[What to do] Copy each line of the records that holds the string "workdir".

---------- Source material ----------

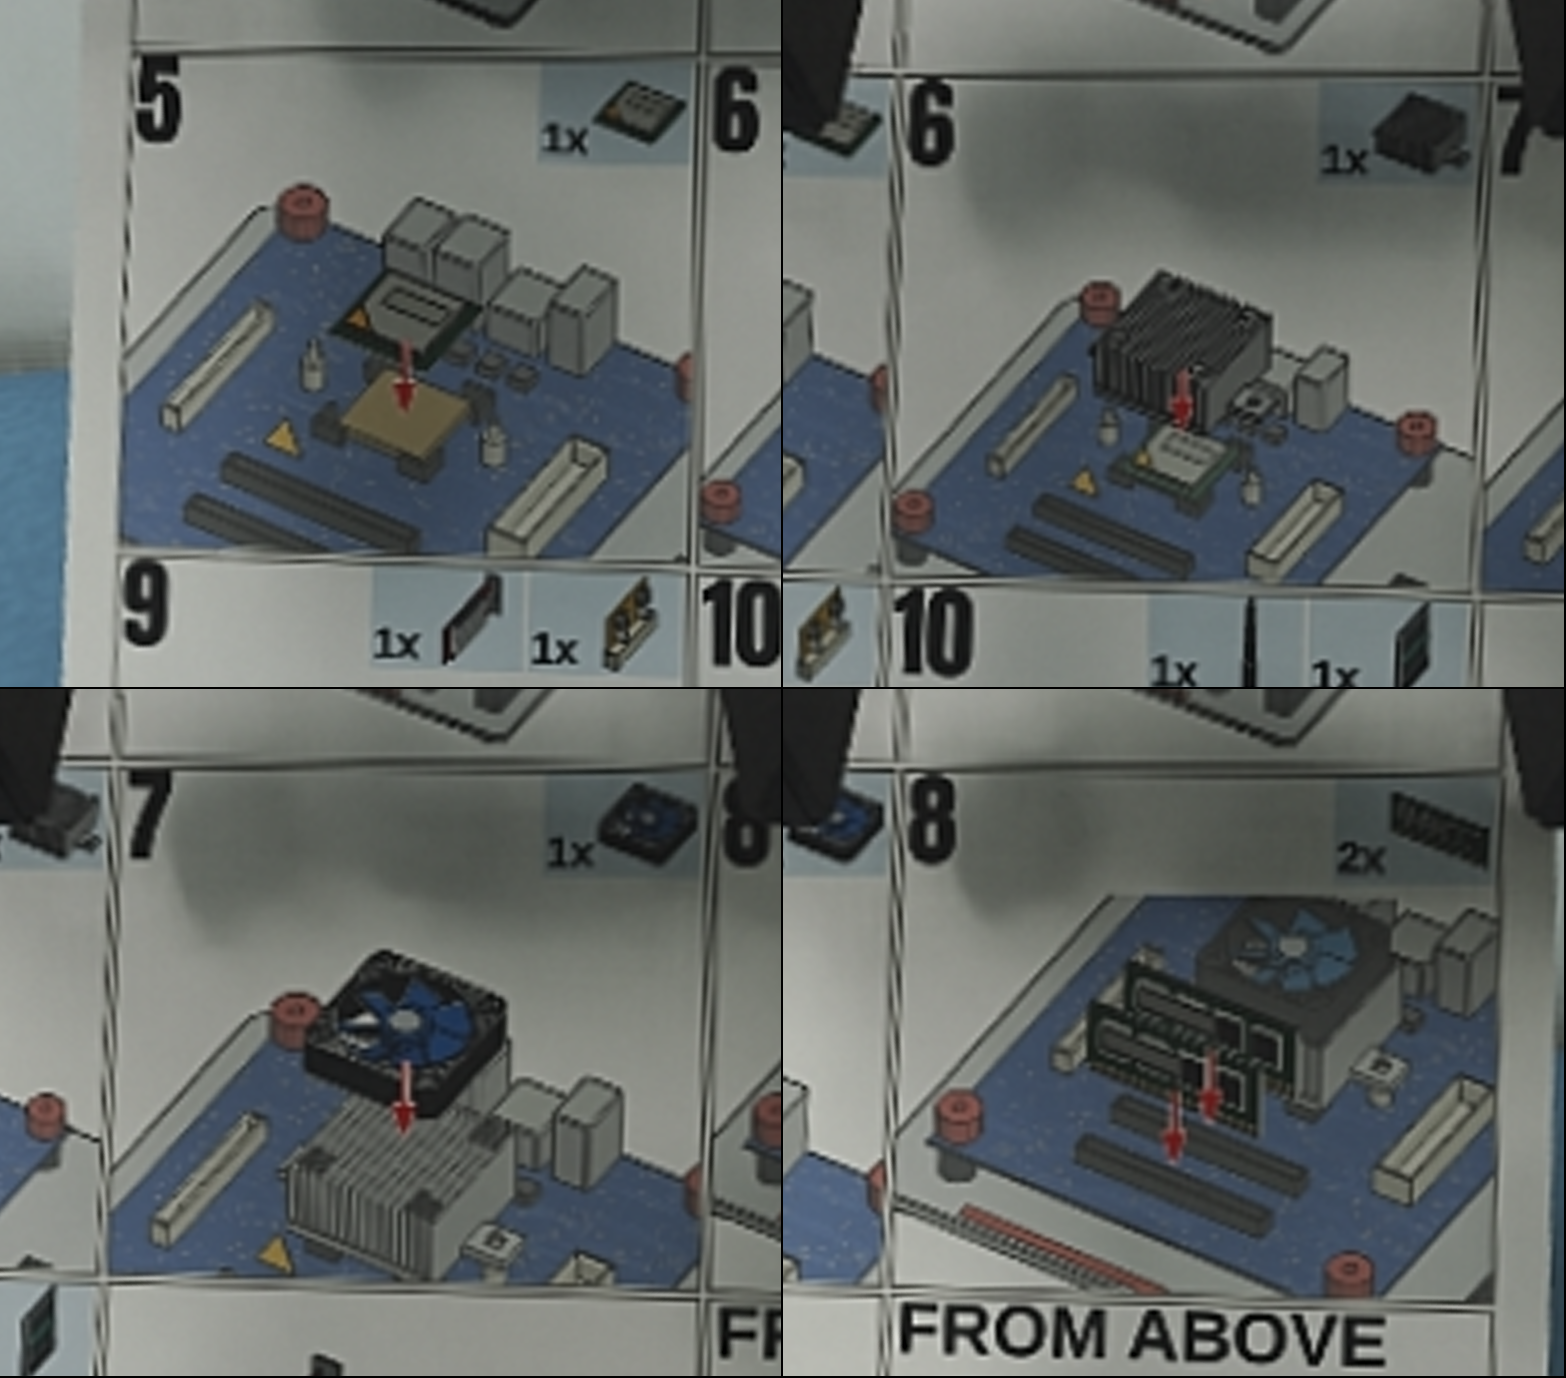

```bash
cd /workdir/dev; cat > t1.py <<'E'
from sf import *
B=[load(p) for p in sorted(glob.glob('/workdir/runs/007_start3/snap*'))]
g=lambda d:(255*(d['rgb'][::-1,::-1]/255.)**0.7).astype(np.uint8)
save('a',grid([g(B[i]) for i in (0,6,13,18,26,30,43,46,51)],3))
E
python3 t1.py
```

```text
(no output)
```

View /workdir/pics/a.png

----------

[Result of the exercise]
cd /workdir/dev; cat > t1.py <<'E'
B=[load(p) for p in sorted(glob.glob('/workdir/runs/007_start3/snap*'))]
View /workdir/pics/a.png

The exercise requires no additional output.